Last year, Under Armour re-committed to two of the biggest names in sports, Steph Curry of the NBA’s Golden State Warriors and golfer Jordan Spieth, winner of the 2015 Masters. That commitment was to the tune of tens, if not hundreds of millions combined for the next decade. And the two stars aren’t just a flash in the pan for 2015. This morning both are at the top of the 2016 leader-board of sports mega-stars:
Both stars seem to be at important inflection points. Steph just defeated the team that many feel is the only obstacle to the Warriors repeating as NBA champs. And if they win out they can eclipse the Michael Jordan led ’96 Bulls regular season win record. If Spieth were to win a second consecutive Masters at such a young age, the comparisons to a young Tiger Woods would be inevitable. Jordan, Woods and Nike. That’s pretty elite company.
You know what else appears to be at an inflection point? Under Armour’s (UA) stock. On Wednesday’s Fast Money Evercore ISI’s technician Rich Ross highlighted a few stocks with high interest that look poised to breakout, and UA was one of them (watch here).
Ross highlighted the stock’s recent consolidation, just below the mid point of the 1 year range of $35 and $55, and you got it, just below the stock’s 200 day moving average, a momentum indicator that the stock has not been above since late November:
The stock’s next identifiable catalyst will be Q1 earnings on April 21st and the options market is implying about 8% between now and Friday April 22nd’s close.

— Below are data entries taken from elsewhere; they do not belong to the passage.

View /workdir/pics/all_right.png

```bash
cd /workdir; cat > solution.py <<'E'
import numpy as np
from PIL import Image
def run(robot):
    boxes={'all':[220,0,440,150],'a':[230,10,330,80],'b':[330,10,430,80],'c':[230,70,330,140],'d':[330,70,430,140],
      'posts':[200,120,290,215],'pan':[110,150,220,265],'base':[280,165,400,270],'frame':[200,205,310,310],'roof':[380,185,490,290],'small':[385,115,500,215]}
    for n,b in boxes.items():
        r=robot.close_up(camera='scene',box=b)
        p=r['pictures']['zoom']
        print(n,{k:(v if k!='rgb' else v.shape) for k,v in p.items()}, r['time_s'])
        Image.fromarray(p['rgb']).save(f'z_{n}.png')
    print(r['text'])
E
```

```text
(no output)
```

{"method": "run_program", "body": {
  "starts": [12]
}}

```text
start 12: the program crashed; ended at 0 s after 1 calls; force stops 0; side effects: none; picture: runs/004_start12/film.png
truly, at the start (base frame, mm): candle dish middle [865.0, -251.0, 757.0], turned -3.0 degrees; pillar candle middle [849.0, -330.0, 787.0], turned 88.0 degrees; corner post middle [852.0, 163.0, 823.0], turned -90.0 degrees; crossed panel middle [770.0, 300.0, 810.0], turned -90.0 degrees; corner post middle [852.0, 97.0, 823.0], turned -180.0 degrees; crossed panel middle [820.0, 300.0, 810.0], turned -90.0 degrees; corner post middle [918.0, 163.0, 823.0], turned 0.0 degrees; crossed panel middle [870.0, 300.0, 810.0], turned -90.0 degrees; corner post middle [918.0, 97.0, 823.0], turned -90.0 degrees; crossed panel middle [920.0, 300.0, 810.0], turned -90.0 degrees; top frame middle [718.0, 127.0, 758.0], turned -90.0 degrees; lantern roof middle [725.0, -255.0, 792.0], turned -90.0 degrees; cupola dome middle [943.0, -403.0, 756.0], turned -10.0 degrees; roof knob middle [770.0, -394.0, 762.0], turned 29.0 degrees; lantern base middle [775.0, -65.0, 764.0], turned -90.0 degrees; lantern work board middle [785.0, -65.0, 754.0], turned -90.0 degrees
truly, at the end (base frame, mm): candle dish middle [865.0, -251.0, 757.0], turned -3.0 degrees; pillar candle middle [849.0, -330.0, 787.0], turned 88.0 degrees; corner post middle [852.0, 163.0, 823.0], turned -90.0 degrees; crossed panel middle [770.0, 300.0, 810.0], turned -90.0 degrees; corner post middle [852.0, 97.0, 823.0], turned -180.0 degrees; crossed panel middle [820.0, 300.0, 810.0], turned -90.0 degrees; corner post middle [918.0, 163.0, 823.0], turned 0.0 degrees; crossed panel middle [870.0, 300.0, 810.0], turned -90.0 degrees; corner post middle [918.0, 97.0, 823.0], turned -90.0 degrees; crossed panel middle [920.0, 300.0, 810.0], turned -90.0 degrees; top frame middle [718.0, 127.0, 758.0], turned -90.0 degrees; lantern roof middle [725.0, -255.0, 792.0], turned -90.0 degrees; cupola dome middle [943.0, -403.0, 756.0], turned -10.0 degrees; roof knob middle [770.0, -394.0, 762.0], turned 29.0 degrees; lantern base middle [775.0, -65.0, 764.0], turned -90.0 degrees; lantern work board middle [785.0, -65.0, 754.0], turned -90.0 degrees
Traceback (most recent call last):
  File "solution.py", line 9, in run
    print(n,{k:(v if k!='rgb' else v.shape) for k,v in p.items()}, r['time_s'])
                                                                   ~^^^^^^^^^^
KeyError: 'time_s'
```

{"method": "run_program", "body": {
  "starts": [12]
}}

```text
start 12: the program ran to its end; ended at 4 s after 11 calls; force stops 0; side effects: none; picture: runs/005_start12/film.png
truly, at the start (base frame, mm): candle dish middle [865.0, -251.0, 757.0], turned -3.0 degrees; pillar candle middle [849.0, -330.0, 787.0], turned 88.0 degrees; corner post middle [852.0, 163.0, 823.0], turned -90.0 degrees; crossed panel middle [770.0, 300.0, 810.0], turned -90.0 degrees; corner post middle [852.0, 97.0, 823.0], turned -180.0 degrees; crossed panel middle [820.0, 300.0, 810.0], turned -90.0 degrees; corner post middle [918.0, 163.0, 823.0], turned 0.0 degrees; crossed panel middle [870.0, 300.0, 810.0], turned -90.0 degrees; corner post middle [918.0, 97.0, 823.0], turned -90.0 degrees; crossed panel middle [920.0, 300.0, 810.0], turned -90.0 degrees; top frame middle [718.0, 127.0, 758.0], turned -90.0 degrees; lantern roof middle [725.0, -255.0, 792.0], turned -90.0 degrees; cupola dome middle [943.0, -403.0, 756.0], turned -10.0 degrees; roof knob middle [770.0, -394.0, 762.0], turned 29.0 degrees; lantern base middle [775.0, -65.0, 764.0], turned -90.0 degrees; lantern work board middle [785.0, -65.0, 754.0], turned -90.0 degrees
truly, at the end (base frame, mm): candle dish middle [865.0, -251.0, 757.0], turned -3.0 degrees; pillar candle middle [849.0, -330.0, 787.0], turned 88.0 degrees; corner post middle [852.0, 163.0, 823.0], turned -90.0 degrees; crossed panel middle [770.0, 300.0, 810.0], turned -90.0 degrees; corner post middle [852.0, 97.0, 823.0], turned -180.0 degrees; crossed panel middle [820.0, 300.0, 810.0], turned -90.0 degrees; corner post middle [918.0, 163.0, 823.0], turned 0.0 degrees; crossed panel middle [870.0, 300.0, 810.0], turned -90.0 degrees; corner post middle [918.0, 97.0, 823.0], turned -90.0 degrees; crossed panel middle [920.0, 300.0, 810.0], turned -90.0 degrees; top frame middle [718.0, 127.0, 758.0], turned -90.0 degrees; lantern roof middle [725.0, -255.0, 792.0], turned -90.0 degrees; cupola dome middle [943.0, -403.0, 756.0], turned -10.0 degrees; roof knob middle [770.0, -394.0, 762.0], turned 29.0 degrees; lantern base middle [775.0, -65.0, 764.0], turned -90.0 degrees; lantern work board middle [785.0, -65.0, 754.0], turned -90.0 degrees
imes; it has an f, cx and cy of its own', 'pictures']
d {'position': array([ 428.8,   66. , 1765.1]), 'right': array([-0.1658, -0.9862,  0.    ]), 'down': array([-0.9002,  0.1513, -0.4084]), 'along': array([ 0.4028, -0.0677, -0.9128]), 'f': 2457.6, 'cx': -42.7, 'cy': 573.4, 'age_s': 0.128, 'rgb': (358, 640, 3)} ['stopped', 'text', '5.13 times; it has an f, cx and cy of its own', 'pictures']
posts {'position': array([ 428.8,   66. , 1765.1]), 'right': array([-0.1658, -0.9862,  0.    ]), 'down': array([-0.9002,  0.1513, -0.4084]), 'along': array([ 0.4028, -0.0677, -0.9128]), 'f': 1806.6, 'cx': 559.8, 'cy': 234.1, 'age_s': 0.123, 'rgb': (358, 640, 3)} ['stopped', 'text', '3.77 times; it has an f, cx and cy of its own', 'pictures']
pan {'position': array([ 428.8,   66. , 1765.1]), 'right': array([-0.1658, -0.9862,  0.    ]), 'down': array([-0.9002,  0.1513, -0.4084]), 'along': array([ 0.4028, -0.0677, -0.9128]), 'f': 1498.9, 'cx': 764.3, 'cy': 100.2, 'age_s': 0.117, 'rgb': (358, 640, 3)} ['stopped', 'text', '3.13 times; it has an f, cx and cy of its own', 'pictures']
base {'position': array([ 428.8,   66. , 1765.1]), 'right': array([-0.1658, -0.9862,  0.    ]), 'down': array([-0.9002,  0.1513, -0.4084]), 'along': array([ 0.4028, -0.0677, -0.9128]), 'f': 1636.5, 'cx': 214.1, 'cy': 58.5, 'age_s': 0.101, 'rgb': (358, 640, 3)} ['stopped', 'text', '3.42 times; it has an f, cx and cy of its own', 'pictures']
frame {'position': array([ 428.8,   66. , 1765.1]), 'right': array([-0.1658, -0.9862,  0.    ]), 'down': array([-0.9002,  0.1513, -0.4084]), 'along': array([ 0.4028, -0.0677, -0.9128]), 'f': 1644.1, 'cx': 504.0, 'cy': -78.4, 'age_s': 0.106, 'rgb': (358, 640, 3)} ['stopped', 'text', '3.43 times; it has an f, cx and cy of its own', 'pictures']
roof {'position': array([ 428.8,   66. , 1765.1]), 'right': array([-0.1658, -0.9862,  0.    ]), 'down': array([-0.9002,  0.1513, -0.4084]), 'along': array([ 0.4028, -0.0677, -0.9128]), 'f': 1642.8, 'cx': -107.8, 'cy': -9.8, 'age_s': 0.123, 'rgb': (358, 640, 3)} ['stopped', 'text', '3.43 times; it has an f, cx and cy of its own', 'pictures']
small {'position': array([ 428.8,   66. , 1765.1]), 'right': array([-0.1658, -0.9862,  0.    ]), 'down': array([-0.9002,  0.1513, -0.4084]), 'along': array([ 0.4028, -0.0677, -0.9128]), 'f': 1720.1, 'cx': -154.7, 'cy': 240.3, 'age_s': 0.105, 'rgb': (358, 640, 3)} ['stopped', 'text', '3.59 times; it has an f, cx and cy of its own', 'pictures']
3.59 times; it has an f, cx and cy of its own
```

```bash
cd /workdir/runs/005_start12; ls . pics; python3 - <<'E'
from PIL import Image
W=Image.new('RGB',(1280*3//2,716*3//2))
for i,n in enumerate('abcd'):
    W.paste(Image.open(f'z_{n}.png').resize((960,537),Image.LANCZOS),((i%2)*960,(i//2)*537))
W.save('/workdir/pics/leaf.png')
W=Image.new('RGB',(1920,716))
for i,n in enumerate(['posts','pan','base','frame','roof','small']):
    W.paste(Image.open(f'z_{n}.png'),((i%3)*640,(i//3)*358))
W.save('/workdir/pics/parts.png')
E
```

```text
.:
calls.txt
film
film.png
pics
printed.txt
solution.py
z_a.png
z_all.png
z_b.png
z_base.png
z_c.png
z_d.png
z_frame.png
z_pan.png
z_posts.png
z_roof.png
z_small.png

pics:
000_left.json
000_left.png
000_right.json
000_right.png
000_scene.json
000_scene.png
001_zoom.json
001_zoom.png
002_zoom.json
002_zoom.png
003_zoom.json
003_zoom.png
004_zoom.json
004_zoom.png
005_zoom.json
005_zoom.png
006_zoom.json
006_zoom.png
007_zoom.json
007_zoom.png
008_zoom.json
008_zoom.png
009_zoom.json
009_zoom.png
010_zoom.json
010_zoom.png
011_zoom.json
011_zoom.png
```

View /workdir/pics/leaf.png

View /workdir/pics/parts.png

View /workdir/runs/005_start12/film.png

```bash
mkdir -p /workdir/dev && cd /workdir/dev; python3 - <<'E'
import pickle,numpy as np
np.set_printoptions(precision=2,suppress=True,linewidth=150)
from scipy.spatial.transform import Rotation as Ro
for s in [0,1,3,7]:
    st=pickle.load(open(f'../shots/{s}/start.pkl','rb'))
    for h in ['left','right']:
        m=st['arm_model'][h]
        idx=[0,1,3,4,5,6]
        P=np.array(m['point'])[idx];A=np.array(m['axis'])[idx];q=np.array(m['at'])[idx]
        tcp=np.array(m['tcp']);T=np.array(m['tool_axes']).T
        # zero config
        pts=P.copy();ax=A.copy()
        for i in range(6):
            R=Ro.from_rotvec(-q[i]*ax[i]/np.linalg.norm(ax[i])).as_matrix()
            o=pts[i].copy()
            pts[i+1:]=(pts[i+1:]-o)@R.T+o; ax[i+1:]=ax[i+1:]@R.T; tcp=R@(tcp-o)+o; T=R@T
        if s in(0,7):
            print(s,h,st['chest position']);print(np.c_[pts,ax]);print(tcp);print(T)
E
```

I suppose the problem for some when it comes to UA is the fact that the stock trades 130x expected 2016 earnings, but I suspect most long term bulls are more focused on the company’s mid 20% sales growth expectations for years to come, and the fact that only 10% of the company’s $4 billion 2015 sales came from outside the U.S. The stock’s high short interest is reflective of investor’s concern about valuation, and their ability to meaningfully take market share from Nike (NKE), but I suspect that while the bull story does not hinge on future success of sponsors like Curry and Spieth, their continued success might be the thing that causes investors to look past such mundane things as triple digit P/E ratios.
In late January UA rallied 22% following better than expected results, but it is important to note that was off of a very oversold condition (down 35% from its all time highs last fall) and in a very pessimistic market. I’d be very surprised to see that sort of reaction to Q1 results, but 10% in either direction seems about fair given the building tension and high short interest. We will be sure to check back closer to earnings and look at possible trades.